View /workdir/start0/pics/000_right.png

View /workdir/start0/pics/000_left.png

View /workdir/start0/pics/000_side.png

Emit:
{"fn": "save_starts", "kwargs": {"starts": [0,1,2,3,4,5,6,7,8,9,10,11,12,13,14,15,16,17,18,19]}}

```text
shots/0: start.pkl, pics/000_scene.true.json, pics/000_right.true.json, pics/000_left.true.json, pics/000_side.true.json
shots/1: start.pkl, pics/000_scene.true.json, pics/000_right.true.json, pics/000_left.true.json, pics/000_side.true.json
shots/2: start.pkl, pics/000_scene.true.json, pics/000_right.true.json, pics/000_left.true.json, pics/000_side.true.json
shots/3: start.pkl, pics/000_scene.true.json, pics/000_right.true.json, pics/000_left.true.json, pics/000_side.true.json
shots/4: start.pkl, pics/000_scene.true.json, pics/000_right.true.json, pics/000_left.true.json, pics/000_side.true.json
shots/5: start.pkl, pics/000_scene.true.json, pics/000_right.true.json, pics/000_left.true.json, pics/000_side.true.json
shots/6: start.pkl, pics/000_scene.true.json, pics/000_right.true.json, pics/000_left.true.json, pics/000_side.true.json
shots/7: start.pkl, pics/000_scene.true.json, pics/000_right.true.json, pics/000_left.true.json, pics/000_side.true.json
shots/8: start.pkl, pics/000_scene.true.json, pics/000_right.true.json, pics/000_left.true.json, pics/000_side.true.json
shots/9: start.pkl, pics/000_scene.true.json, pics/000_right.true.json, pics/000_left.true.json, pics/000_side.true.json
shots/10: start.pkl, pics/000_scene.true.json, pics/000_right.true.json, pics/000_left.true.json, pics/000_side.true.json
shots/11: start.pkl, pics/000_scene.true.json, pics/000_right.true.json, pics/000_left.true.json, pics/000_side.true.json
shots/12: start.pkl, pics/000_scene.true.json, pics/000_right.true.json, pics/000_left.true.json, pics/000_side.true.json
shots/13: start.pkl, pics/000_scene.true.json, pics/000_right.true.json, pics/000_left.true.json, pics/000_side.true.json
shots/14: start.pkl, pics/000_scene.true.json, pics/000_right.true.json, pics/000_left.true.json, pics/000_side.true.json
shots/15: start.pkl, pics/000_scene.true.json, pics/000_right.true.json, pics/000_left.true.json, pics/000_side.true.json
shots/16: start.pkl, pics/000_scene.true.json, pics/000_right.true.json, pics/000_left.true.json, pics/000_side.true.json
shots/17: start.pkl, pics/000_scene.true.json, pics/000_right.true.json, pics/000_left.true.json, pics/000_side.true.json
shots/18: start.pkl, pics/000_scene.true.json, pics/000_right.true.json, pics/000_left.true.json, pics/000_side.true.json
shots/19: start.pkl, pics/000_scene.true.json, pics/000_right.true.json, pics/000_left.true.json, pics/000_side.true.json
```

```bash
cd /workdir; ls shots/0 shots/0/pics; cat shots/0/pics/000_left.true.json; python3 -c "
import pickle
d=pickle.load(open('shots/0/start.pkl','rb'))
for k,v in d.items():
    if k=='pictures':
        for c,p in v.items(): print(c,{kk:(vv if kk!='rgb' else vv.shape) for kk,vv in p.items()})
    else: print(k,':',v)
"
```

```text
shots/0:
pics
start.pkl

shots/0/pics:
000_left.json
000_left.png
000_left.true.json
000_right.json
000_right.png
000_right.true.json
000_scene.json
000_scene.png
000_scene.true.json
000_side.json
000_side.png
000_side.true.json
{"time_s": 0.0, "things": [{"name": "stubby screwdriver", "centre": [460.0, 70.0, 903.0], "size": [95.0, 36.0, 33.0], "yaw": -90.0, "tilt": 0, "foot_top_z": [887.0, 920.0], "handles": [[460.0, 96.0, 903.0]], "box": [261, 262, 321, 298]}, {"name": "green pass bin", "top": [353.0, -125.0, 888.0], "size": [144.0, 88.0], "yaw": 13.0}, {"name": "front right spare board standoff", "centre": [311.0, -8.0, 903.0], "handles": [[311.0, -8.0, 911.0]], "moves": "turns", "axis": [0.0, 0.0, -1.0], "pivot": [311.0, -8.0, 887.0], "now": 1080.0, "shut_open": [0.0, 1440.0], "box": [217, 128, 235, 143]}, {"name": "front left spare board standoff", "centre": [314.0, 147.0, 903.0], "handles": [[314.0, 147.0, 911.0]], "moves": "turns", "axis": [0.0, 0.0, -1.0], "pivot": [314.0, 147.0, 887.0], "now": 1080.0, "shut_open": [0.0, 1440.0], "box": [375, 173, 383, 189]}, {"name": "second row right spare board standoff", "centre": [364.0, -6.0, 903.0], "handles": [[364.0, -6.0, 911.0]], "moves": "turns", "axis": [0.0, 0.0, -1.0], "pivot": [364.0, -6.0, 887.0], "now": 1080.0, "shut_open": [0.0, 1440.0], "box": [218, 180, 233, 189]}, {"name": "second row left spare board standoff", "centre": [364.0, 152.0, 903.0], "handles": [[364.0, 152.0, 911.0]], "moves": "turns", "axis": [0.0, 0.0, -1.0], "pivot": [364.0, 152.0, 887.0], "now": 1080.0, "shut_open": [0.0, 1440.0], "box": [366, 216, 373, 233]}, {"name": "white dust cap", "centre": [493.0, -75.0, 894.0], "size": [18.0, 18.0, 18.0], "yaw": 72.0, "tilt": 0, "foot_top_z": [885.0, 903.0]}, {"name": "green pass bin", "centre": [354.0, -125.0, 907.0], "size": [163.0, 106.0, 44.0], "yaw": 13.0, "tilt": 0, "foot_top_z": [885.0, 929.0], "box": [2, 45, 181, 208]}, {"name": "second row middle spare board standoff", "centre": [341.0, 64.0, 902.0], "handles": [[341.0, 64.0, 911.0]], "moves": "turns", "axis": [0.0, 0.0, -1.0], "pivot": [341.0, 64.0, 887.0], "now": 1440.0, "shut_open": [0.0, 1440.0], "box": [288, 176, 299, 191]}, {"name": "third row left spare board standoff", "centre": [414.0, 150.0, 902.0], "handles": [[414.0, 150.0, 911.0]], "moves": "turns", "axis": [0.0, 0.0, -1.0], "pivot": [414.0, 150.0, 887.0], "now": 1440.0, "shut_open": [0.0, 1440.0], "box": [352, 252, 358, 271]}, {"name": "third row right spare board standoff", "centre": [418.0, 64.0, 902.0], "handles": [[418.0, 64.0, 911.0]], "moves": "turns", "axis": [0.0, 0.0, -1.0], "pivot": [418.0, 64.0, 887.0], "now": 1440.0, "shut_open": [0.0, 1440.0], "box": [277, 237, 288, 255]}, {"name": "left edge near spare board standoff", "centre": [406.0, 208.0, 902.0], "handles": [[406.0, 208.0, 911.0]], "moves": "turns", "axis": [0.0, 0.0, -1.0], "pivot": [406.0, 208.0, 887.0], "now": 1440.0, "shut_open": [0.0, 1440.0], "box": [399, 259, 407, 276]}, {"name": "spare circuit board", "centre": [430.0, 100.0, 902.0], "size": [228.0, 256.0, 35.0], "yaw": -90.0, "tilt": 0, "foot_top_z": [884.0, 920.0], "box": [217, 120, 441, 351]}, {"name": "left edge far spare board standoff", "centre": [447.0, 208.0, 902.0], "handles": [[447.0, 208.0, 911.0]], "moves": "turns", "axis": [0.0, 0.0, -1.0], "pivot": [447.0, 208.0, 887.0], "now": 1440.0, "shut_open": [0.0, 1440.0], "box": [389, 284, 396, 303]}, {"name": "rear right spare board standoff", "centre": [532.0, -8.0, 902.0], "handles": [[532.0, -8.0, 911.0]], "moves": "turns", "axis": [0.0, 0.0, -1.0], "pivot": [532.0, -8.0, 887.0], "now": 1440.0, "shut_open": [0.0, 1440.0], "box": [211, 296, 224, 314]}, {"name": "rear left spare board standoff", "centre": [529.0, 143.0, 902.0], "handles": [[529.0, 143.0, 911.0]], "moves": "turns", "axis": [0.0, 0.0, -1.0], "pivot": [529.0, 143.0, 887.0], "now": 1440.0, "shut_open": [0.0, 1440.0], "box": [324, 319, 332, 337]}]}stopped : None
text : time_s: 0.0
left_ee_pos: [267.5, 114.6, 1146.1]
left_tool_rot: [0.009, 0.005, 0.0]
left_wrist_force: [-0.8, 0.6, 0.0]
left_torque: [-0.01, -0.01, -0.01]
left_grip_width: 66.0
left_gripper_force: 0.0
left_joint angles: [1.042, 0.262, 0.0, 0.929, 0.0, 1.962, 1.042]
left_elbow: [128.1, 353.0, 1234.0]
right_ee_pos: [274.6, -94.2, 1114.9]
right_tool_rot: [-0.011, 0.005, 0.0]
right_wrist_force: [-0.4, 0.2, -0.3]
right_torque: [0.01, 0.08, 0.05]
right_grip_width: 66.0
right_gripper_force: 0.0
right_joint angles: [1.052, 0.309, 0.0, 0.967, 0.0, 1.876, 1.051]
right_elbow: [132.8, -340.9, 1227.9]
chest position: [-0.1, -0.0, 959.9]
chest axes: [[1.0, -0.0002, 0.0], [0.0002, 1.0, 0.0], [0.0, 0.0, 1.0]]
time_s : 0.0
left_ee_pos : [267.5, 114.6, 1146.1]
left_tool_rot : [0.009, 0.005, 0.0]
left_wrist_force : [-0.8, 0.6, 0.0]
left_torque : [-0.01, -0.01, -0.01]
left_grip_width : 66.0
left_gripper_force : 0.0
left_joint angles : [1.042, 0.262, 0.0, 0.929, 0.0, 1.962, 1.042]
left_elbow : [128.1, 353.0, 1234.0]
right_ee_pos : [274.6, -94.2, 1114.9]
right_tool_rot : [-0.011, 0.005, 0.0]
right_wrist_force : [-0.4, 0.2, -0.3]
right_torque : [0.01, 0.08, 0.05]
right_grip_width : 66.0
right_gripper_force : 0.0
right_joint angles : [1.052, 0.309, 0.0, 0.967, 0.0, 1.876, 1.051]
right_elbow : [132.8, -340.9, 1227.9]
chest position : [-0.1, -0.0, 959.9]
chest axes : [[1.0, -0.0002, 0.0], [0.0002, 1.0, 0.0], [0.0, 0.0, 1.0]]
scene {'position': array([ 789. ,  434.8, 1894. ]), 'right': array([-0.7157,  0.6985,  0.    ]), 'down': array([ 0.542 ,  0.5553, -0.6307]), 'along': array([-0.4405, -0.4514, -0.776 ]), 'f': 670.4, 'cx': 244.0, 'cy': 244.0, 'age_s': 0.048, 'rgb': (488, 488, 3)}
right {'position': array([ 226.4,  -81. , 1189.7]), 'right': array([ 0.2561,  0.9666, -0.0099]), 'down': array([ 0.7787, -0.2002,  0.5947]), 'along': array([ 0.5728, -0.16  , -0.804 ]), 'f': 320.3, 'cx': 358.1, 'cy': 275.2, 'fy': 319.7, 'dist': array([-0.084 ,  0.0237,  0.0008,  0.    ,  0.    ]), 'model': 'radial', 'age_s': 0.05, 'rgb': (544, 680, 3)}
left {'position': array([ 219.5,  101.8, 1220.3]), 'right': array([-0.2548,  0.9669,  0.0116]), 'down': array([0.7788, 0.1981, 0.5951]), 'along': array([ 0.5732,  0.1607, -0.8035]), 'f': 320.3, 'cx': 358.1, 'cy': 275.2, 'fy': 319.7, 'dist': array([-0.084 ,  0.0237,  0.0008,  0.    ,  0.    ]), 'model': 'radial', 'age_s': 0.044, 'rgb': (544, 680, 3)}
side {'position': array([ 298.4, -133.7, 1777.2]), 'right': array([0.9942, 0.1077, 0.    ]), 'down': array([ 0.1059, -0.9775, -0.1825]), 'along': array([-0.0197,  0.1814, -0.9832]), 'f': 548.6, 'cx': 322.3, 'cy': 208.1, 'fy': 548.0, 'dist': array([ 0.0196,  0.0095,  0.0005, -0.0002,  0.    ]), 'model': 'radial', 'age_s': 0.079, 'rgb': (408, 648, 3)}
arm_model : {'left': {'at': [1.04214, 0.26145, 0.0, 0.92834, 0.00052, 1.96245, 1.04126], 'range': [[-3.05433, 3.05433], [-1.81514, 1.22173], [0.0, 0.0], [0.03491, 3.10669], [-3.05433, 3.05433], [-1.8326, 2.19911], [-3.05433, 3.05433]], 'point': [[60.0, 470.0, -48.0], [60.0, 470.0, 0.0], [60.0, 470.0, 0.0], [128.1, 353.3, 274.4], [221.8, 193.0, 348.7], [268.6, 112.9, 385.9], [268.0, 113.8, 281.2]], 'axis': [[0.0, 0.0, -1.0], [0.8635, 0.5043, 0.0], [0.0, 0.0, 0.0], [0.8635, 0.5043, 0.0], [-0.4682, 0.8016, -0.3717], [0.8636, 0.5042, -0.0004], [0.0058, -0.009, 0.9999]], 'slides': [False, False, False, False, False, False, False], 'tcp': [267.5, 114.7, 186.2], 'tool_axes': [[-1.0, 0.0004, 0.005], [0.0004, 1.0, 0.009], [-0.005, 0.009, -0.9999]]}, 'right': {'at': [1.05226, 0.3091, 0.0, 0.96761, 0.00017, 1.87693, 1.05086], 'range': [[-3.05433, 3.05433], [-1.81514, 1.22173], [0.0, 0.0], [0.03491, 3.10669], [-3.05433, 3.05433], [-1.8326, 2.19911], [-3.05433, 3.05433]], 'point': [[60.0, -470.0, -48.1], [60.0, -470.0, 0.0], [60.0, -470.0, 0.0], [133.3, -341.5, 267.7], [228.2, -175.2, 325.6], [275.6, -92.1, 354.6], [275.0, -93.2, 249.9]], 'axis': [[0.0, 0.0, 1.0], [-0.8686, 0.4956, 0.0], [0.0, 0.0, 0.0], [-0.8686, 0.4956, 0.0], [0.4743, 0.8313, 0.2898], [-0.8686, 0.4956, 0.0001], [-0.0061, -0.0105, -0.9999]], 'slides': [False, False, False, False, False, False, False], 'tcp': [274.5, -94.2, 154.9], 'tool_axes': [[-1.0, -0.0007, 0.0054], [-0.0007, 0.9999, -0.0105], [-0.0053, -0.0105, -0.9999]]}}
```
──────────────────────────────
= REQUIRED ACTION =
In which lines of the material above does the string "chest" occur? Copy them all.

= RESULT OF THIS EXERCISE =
chest position: [-0.1, -0.0, 959.9]
chest axes: [[1.0, -0.0002, 0.0], [0.0002, 1.0, 0.0], [0.0, 0.0, 1.0]]
chest position : [-0.1, -0.0, 959.9]
chest axes : [[1.0, -0.0002, 0.0], [0.0002, 1.0, 0.0], [0.0, 0.0, 1.0]]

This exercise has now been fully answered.